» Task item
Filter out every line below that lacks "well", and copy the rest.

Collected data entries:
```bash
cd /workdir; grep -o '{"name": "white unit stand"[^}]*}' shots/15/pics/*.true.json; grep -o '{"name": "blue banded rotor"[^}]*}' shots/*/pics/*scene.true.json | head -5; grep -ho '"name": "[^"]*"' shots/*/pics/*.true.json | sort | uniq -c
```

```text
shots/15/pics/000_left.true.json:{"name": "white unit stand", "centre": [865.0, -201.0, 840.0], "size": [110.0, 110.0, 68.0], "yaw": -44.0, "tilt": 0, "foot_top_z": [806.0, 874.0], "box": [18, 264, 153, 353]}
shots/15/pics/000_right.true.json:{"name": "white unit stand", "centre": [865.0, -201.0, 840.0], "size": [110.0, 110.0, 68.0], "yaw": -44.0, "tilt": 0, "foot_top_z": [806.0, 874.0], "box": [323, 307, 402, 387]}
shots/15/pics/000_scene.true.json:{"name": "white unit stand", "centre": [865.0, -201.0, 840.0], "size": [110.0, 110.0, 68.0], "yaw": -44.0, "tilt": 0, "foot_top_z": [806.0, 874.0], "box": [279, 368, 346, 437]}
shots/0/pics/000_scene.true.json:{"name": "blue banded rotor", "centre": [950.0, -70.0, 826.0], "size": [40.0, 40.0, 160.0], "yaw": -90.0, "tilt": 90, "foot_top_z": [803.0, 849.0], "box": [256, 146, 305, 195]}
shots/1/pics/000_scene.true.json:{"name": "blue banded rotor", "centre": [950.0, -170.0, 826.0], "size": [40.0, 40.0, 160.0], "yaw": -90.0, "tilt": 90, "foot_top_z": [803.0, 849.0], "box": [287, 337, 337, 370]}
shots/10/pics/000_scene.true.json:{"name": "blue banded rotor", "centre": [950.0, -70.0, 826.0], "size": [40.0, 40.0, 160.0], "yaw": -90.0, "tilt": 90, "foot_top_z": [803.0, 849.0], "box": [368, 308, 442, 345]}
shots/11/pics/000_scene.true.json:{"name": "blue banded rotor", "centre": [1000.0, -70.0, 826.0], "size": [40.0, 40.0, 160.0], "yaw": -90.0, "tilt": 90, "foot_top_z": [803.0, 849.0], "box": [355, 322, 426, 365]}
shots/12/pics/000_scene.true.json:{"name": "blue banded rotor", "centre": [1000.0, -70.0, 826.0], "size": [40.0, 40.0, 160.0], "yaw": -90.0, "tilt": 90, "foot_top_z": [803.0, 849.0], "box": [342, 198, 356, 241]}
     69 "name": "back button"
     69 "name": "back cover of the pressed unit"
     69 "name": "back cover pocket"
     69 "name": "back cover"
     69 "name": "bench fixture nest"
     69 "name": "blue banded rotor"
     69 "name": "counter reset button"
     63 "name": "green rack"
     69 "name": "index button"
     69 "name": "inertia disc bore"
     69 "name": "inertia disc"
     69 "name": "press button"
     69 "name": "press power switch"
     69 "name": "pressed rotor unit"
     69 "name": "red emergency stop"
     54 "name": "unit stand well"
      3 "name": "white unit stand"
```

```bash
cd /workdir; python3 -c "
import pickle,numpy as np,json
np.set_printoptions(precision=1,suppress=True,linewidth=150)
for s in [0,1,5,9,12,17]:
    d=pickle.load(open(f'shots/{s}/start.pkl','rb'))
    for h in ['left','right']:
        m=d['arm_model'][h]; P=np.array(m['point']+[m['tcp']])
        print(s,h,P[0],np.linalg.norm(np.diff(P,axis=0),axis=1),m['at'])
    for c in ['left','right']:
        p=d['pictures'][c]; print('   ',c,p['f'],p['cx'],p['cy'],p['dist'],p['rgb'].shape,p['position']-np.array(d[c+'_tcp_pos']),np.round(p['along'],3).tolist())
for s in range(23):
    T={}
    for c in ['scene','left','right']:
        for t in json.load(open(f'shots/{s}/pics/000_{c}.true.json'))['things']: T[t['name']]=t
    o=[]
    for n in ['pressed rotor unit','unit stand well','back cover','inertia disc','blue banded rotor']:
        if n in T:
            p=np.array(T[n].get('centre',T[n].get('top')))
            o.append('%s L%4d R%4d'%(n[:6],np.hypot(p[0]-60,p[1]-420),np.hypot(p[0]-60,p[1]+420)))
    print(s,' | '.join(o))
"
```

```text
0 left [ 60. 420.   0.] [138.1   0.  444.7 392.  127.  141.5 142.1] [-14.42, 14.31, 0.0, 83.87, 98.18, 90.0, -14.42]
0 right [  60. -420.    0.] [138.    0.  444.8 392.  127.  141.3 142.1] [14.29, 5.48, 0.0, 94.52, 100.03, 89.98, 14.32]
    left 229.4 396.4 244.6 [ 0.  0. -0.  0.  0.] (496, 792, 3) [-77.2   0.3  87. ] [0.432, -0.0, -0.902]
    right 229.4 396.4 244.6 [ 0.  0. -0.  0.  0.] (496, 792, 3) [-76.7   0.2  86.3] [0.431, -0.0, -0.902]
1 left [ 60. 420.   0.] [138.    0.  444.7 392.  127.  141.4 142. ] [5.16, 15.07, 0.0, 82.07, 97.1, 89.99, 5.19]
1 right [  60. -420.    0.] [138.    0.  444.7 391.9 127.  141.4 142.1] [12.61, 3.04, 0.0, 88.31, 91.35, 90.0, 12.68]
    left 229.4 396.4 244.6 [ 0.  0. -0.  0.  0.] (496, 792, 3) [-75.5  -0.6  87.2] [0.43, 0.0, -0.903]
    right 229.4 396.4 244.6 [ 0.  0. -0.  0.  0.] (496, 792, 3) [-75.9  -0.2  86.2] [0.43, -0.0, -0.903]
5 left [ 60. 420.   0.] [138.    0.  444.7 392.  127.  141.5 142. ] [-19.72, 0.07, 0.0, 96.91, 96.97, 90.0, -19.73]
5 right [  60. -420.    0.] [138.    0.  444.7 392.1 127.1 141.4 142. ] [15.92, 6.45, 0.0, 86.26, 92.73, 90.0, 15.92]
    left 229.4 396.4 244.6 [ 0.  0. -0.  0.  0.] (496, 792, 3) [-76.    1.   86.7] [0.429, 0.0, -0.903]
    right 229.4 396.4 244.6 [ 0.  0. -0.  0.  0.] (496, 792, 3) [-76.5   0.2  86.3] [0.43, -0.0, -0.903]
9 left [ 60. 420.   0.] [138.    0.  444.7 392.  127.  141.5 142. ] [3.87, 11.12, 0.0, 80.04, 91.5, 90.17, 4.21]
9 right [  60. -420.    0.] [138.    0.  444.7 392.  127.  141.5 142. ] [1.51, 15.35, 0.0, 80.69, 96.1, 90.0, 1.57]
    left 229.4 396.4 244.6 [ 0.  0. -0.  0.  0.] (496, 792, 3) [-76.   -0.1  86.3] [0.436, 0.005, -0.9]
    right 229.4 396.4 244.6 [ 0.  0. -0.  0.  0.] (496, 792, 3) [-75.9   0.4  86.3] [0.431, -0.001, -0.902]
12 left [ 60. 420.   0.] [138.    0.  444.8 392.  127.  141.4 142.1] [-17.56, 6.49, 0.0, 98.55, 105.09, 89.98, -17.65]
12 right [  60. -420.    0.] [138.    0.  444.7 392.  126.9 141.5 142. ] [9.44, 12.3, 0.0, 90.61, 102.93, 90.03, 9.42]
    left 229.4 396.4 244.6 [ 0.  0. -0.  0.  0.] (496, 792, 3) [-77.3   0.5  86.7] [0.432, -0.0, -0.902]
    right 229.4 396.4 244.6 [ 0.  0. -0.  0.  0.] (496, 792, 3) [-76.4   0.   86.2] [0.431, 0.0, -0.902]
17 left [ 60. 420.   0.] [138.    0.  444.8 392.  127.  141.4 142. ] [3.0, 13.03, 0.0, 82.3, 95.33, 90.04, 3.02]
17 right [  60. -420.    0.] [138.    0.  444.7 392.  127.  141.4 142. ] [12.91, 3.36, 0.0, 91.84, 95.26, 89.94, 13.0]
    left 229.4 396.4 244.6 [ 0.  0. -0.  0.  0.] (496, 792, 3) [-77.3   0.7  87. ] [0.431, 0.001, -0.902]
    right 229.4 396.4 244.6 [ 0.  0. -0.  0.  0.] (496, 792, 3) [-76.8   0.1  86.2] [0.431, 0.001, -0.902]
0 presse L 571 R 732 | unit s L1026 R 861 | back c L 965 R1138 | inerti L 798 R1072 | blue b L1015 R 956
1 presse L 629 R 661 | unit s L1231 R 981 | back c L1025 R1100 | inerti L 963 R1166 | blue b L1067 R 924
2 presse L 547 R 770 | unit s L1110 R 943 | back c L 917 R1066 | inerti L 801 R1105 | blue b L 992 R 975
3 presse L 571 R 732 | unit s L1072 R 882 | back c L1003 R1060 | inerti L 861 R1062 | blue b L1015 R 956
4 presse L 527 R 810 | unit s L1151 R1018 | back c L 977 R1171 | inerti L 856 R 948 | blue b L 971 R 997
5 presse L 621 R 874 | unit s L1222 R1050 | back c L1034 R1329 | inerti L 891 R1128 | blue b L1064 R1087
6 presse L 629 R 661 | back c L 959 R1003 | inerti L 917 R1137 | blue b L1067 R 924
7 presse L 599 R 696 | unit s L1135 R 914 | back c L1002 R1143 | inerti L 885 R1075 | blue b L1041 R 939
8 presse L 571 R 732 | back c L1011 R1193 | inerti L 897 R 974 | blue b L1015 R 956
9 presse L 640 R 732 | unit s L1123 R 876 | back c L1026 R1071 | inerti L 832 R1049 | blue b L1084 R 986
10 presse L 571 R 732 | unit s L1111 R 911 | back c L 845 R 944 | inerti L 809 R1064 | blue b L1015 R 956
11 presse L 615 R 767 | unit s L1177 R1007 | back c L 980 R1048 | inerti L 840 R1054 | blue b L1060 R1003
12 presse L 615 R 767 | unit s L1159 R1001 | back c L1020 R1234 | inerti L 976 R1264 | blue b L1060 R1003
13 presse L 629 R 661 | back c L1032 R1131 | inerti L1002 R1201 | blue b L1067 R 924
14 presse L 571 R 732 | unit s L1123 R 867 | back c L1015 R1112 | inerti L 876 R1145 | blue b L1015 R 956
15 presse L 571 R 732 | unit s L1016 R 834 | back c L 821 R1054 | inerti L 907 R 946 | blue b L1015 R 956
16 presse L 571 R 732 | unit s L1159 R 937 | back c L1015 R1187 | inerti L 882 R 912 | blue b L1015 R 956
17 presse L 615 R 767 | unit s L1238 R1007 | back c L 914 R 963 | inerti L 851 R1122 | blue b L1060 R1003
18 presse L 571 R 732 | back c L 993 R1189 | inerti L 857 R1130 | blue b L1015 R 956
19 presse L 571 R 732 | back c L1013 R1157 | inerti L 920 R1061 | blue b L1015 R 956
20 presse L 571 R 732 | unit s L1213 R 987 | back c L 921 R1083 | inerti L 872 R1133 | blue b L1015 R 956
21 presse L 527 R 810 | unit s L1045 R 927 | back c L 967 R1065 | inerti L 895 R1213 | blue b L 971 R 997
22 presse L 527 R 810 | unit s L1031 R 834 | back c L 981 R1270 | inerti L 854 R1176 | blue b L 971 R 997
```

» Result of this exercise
     54 "name": "unit stand well"
    for n in ['pressed rotor unit','unit stand well','back cover','inertia disc','blue banded rotor']:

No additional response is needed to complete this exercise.